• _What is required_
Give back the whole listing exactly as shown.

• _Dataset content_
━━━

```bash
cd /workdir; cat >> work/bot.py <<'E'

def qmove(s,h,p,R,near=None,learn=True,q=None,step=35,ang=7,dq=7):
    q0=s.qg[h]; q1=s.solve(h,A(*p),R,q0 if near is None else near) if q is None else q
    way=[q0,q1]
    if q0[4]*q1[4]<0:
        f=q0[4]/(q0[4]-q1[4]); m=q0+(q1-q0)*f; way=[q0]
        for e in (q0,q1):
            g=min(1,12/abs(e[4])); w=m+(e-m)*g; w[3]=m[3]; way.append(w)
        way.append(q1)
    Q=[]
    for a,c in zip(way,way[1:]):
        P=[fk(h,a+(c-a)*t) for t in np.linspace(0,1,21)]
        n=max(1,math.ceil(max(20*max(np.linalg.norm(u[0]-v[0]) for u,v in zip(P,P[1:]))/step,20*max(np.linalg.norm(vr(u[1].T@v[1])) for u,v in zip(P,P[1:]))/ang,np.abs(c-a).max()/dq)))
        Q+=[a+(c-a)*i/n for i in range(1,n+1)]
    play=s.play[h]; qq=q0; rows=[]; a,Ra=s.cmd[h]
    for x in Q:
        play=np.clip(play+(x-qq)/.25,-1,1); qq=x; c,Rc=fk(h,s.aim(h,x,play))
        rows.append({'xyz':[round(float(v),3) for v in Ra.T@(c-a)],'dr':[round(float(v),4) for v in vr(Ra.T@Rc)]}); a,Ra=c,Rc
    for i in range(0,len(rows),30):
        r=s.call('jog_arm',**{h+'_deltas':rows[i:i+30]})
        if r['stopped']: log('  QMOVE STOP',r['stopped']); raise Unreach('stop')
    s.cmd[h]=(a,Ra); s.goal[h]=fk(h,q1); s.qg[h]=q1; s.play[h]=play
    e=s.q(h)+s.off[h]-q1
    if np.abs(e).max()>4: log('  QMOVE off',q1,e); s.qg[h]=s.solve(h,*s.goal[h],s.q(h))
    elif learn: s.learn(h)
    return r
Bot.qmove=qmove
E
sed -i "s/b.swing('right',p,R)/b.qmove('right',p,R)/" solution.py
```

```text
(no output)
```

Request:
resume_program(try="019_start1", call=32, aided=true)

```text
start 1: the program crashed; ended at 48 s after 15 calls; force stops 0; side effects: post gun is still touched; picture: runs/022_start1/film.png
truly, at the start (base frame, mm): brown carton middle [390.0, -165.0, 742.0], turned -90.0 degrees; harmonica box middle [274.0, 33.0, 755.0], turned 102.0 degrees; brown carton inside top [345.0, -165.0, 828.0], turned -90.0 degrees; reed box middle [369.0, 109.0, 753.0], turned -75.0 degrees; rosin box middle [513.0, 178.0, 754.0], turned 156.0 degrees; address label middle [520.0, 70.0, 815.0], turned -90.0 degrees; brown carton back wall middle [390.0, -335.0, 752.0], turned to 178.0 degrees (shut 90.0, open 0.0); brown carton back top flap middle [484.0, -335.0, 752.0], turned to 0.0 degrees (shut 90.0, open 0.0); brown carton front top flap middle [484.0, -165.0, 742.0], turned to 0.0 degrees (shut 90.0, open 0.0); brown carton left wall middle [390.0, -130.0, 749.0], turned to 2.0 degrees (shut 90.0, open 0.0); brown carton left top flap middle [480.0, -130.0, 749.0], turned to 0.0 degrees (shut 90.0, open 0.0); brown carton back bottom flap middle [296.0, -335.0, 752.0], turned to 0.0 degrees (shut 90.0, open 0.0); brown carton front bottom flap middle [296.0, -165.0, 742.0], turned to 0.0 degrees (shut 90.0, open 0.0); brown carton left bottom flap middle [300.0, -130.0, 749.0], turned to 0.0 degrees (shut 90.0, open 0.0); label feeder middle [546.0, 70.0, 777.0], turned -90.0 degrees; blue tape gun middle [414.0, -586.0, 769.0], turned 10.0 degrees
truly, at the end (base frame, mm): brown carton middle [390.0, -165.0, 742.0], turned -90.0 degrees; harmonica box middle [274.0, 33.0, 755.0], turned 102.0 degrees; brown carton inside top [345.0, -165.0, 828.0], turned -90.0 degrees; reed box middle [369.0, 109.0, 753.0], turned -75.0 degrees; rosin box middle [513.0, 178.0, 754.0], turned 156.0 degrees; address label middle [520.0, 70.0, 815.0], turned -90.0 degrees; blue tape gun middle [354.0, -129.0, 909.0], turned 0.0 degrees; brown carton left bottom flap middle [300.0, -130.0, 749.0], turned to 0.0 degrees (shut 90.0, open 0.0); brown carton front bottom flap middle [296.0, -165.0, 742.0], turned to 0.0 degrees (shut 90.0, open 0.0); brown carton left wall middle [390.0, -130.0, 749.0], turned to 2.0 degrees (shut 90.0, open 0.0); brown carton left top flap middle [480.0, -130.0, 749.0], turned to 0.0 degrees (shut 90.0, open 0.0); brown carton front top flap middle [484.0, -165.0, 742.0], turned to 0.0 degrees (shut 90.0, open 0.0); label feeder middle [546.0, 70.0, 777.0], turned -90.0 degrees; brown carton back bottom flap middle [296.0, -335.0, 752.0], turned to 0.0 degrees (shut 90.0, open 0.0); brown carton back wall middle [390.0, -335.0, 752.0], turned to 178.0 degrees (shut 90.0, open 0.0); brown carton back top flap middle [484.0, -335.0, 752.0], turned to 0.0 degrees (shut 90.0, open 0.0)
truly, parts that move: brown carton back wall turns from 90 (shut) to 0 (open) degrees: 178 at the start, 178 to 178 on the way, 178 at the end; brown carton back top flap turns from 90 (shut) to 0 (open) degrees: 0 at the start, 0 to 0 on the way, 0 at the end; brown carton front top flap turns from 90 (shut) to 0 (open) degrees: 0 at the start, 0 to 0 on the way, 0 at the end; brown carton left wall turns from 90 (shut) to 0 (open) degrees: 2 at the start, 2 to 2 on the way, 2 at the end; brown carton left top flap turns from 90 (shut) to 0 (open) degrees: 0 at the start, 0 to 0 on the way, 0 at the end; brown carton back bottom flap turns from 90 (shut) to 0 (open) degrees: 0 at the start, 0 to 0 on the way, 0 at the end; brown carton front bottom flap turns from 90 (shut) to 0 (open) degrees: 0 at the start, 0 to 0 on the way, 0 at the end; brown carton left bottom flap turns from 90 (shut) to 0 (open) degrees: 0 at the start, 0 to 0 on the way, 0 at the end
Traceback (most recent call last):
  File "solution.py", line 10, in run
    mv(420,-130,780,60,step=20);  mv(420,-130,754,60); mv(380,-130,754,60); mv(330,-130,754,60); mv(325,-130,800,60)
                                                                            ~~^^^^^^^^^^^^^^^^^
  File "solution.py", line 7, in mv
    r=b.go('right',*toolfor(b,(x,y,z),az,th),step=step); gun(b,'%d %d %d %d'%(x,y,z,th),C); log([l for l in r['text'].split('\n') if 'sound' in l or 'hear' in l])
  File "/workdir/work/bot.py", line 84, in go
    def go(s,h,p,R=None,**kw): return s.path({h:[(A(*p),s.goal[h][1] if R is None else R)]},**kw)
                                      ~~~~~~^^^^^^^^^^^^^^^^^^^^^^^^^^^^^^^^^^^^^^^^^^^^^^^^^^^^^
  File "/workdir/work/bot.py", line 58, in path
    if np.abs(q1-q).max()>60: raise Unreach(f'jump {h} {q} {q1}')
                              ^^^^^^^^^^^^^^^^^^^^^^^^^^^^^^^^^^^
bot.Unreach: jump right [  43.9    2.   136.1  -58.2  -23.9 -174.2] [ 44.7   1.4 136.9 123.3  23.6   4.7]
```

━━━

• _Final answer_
```bash
cd /workdir; cat >> work/bot.py <<'E'

def qmove(s,h,p,R,near=None,learn=True,q=None,step=35,ang=7,dq=7):
    q0=s.qg[h]; q1=s.solve(h,A(*p),R,q0 if near is None else near) if q is None else q
    way=[q0,q1]
    if q0[4]*q1[4]<0:
        f=q0[4]/(q0[4]-q1[4]); m=q0+(q1-q0)*f; way=[q0]
        for e in (q0,q1):
            g=min(1,12/abs(e[4])); w=m+(e-m)*g; w[3]=m[3]; way.append(w)
        way.append(q1)
    Q=[]
    for a,c in zip(way,way[1:]):
        P=[fk(h,a+(c-a)*t) for t in np.linspace(0,1,21)]
        n=max(1,math.ceil(max(20*max(np.linalg.norm(u[0]-v[0]) for u,v in zip(P,P[1:]))/step,20*max(np.linalg.norm(vr(u[1].T@v[1])) for u,v in zip(P,P[1:]))/ang,np.abs(c-a).max()/dq)))
        Q+=[a+(c-a)*i/n for i in range(1,n+1)]
    play=s.play[h]; qq=q0; rows=[]; a,Ra=s.cmd[h]
    for x in Q:
        play=np.clip(play+(x-qq)/.25,-1,1); qq=x; c,Rc=fk(h,s.aim(h,x,play))
        rows.append({'xyz':[round(float(v),3) for v in Ra.T@(c-a)],'dr':[round(float(v),4) for v in vr(Ra.T@Rc)]}); a,Ra=c,Rc
    for i in range(0,len(rows),30):
        r=s.call('jog_arm',**{h+'_deltas':rows[i:i+30]})
        if r['stopped']: log('  QMOVE STOP',r['stopped']); raise Unreach('stop')
    s.cmd[h]=(a,Ra); s.goal[h]=fk(h,q1); s.qg[h]=q1; s.play[h]=play
    e=s.q(h)+s.off[h]-q1
    if np.abs(e).max()>4: log('  QMOVE off',q1,e); s.qg[h]=s.solve(h,*s.goal[h],s.q(h))
    elif learn: s.learn(h)
    return r
Bot.qmove=qmove
E
sed -i "s/b.swing('right',p,R)/b.qmove('right',p,R)/" solution.py
```

```text
(no output)
```

Request:
resume_program(try="019_start1", call=32, aided=true)

```text
start 1: the program crashed; ended at 48 s after 15 calls; force stops 0; side effects: post gun is still touched; picture: runs/022_start1/film.png
truly, at the start (base frame, mm): brown carton middle [390.0, -165.0, 742.0], turned -90.0 degrees; harmonica box middle [274.0, 33.0, 755.0], turned 102.0 degrees; brown carton inside top [345.0, -165.0, 828.0], turned -90.0 degrees; reed box middle [369.0, 109.0, 753.0], turned -75.0 degrees; rosin box middle [513.0, 178.0, 754.0], turned 156.0 degrees; address label middle [520.0, 70.0, 815.0], turned -90.0 degrees; brown carton back wall middle [390.0, -335.0, 752.0], turned to 178.0 degrees (shut 90.0, open 0.0); brown carton back top flap middle [484.0, -335.0, 752.0], turned to 0.0 degrees (shut 90.0, open 0.0); brown carton front top flap middle [484.0, -165.0, 742.0], turned to 0.0 degrees (shut 90.0, open 0.0); brown carton left wall middle [390.0, -130.0, 749.0], turned to 2.0 degrees (shut 90.0, open 0.0); brown carton left top flap middle [480.0, -130.0, 749.0], turned to 0.0 degrees (shut 90.0, open 0.0); brown carton back bottom flap middle [296.0, -335.0, 752.0], turned to 0.0 degrees (shut 90.0, open 0.0); brown carton front bottom flap middle [296.0, -165.0, 742.0], turned to 0.0 degrees (shut 90.0, open 0.0); brown carton left bottom flap middle [300.0, -130.0, 749.0], turned to 0.0 degrees (shut 90.0, open 0.0); label feeder middle [546.0, 70.0, 777.0], turned -90.0 degrees; blue tape gun middle [414.0, -586.0, 769.0], turned 10.0 degrees
truly, at the end (base frame, mm): brown carton middle [390.0, -165.0, 742.0], turned -90.0 degrees; harmonica box middle [274.0, 33.0, 755.0], turned 102.0 degrees; brown carton inside top [345.0, -165.0, 828.0], turned -90.0 degrees; reed box middle [369.0, 109.0, 753.0], turned -75.0 degrees; rosin box middle [513.0, 178.0, 754.0], turned 156.0 degrees; address label middle [520.0, 70.0, 815.0], turned -90.0 degrees; blue tape gun middle [354.0, -129.0, 909.0], turned 0.0 degrees; brown carton left bottom flap middle [300.0, -130.0, 749.0], turned to 0.0 degrees (shut 90.0, open 0.0); brown carton front bottom flap middle [296.0, -165.0, 742.0], turned to 0.0 degrees (shut 90.0, open 0.0); brown carton left wall middle [390.0, -130.0, 749.0], turned to 2.0 degrees (shut 90.0, open 0.0); brown carton left top flap middle [480.0, -130.0, 749.0], turned to 0.0 degrees (shut 90.0, open 0.0); brown carton front top flap middle [484.0, -165.0, 742.0], turned to 0.0 degrees (shut 90.0, open 0.0); label feeder middle [546.0, 70.0, 777.0], turned -90.0 degrees; brown carton back bottom flap middle [296.0, -335.0, 752.0], turned to 0.0 degrees (shut 90.0, open 0.0); brown carton back wall middle [390.0, -335.0, 752.0], turned to 178.0 degrees (shut 90.0, open 0.0); brown carton back top flap middle [484.0, -335.0, 752.0], turned to 0.0 degrees (shut 90.0, open 0.0)
truly, parts that move: brown carton back wall turns from 90 (shut) to 0 (open) degrees: 178 at the start, 178 to 178 on the way, 178 at the end; brown carton back top flap turns from 90 (shut) to 0 (open) degrees: 0 at the start, 0 to 0 on the way, 0 at the end; brown carton front top flap turns from 90 (shut) to 0 (open) degrees: 0 at the start, 0 to 0 on the way, 0 at the end; brown carton left wall turns from 90 (shut) to 0 (open) degrees: 2 at the start, 2 to 2 on the way, 2 at the end; brown carton left top flap turns from 90 (shut) to 0 (open) degrees: 0 at the start, 0 to 0 on the way, 0 at the end; brown carton back bottom flap turns from 90 (shut) to 0 (open) degrees: 0 at the start, 0 to 0 on the way, 0 at the end; brown carton front bottom flap turns from 90 (shut) to 0 (open) degrees: 0 at the start, 0 to 0 on the way, 0 at the end; brown carton left bottom flap turns from 90 (shut) to 0 (open) degrees: 0 at the start, 0 to 0 on the way, 0 at the end
Traceback (most recent call last):
  File "solution.py", line 10, in run
    mv(420,-130,780,60,step=20);  mv(420,-130,754,60); mv(380,-130,754,60); mv(330,-130,754,60); mv(325,-130,800,60)
                                                                            ~~^^^^^^^^^^^^^^^^^
  File "solution.py", line 7, in mv
    r=b.go('right',*toolfor(b,(x,y,z),az,th),step=step); gun(b,'%d %d %d %d'%(x,y,z,th),C); log([l for l in r['text'].split('\n') if 'sound' in l or 'hear' in l])
  File "/workdir/work/bot.py", line 84, in go
    def go(s,h,p,R=None,**kw): return s.path({h:[(A(*p),s.goal[h][1] if R is None else R)]},**kw)
                                      ~~~~~~^^^^^^^^^^^^^^^^^^^^^^^^^^^^^^^^^^^^^^^^^^^^^^^^^^^^^
  File "/workdir/work/bot.py", line 58, in path
    if np.abs(q1-q).max()>60: raise Unreach(f'jump {h} {q} {q1}')
                              ^^^^^^^^^^^^^^^^^^^^^^^^^^^^^^^^^^^
bot.Unreach: jump right [  43.9    2.   136.1  -58.2  -23.9 -174.2] [ 44.7   1.4 136.9 123.3  23.6   4.7]
```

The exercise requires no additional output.